The rest of her family—meaning me, Mom, and Alan—looked at each other nervously.
“—which, obviously, in this situation, is not the case,” Laurel continued. “Because my family does understand me. But in the case of my character in my new movie Life Is What Happens When You’re Making Other Plans—”
I cringed. Why did I have the feeling that this whole thing was going to be one giant ad for Laurel’s new movie?
“—she doesn’t feel understood. And the blindness—the blindness just externalizes her internal conflict.”
“It sounds like such a meaty role,” Wendi chirped.
“Oh, it is,” Laurel agreed.
“Well, I am so looking forward hearing more about it,” Wendi chirped as she stood up and smoothed her skirt. “But right now, before I leave, I think we need a big group hug!”
As for me, what I needed was to disappear into my room and watch today’s episode of Dr. Maude’s show, Come On, People—Get with the Program.
“Come on, come on!” she squealed when no one got up. She looked over at Nikko. “Is the camera on? Turn it on and get this on tape,” she ordered.
After we didn’t move, she click-clacked over in her high heels and threw her arms around us, smooshing us together. For someone so little, she sure was strong. “Hug, gang! Hug!”

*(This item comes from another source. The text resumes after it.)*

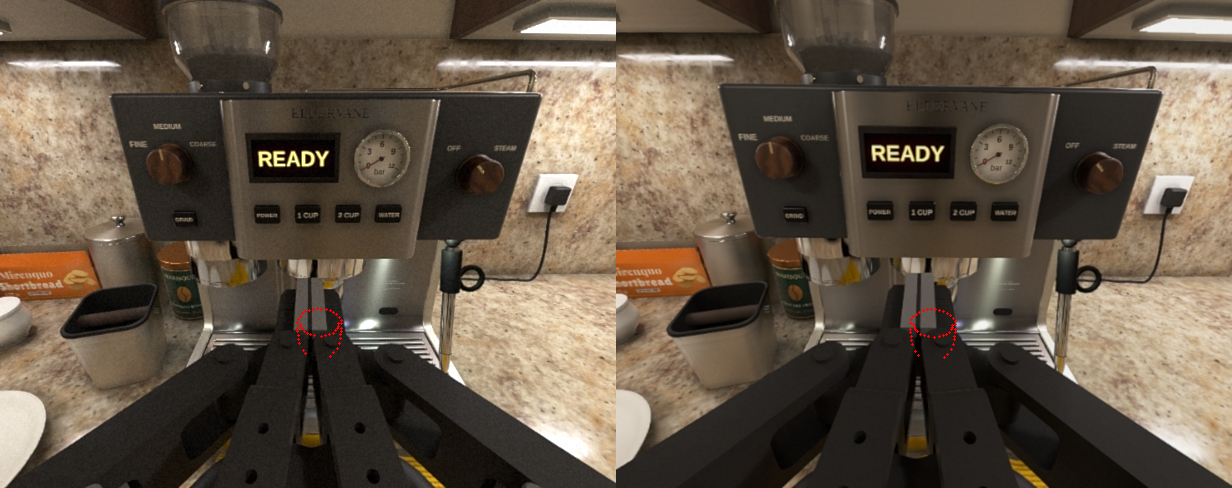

“Ufff,” I said as the hug got tighter and my nose ended up somewhere near Mom’s armpit. Luckily, she had remembered to put on deodorant that morning.
“This is what I’m talking about!” Wendi chirped, close to my right ear. “Nikko, are you getting this?”
“I’m getting this,” he replied in a bored voice.
“Make sure you get my right side. You know that’s my better side.”
“I’m getting your right side,” he said, just as bored.
“Okay, enough of the hugging,” she said as she let go and we all ricocheted back like slingshots. “Wasn’t that nice? Don’t you all just feel warm and fuzzy and sooo much closer?” Before we could respond, she clapped her hands. “We’re going to have so much fun together over the next few weeks!”.
I didn’t have to look over at Mom to know that she kind of thought differently.